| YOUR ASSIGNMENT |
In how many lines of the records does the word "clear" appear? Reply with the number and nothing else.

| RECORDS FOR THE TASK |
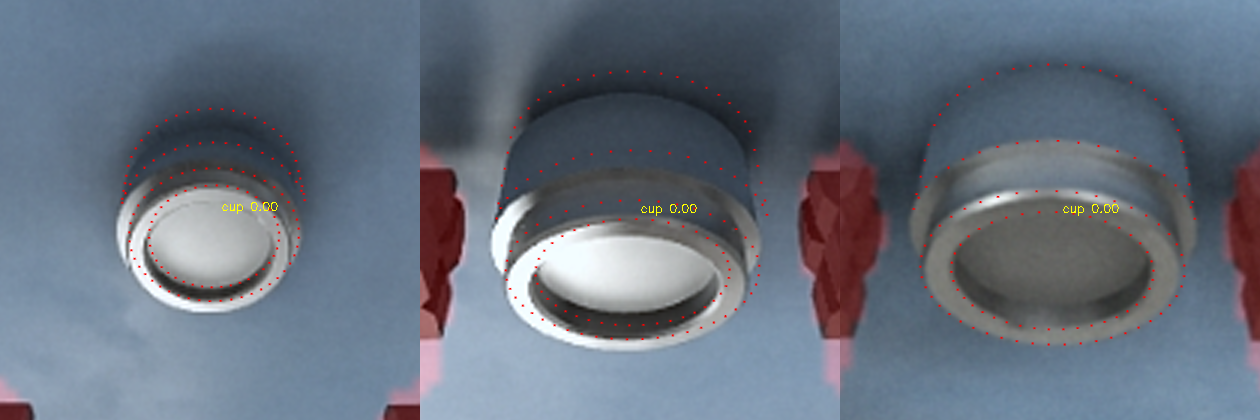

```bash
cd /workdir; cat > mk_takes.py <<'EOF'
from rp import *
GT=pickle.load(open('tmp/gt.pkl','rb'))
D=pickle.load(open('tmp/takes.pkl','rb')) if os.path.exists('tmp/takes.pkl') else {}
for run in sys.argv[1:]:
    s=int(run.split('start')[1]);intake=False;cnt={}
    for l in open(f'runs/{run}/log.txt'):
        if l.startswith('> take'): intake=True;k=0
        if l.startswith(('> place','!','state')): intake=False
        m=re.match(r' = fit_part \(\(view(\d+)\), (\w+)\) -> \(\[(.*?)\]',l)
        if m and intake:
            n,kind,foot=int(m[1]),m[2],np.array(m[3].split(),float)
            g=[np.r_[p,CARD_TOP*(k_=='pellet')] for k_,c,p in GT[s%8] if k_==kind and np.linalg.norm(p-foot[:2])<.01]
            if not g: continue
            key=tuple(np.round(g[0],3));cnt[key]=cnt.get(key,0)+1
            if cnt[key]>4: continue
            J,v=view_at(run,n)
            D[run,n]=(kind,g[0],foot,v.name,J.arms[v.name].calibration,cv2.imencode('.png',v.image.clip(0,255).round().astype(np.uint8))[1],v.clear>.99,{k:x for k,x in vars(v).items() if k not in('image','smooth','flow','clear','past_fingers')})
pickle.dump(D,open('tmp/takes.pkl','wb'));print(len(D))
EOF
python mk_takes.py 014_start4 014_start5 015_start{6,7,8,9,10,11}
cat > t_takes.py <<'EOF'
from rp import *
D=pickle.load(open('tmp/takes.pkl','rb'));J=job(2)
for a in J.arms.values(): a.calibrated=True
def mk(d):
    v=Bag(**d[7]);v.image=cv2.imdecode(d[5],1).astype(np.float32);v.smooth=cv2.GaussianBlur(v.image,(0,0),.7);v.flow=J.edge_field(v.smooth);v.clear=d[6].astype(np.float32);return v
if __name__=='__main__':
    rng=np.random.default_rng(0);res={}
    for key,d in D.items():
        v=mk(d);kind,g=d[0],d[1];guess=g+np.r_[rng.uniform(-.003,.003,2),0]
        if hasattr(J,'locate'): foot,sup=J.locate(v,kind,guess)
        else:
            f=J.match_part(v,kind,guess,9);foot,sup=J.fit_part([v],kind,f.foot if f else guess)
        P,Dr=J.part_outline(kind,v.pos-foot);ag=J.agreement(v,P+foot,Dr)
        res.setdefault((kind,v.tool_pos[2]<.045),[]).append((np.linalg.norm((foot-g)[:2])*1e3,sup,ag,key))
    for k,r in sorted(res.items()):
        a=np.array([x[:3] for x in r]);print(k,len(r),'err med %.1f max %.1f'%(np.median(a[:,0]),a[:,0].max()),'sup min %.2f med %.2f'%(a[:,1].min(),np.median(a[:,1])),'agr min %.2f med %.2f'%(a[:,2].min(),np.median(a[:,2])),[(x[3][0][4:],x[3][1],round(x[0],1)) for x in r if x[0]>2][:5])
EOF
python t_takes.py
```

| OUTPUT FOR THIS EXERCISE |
2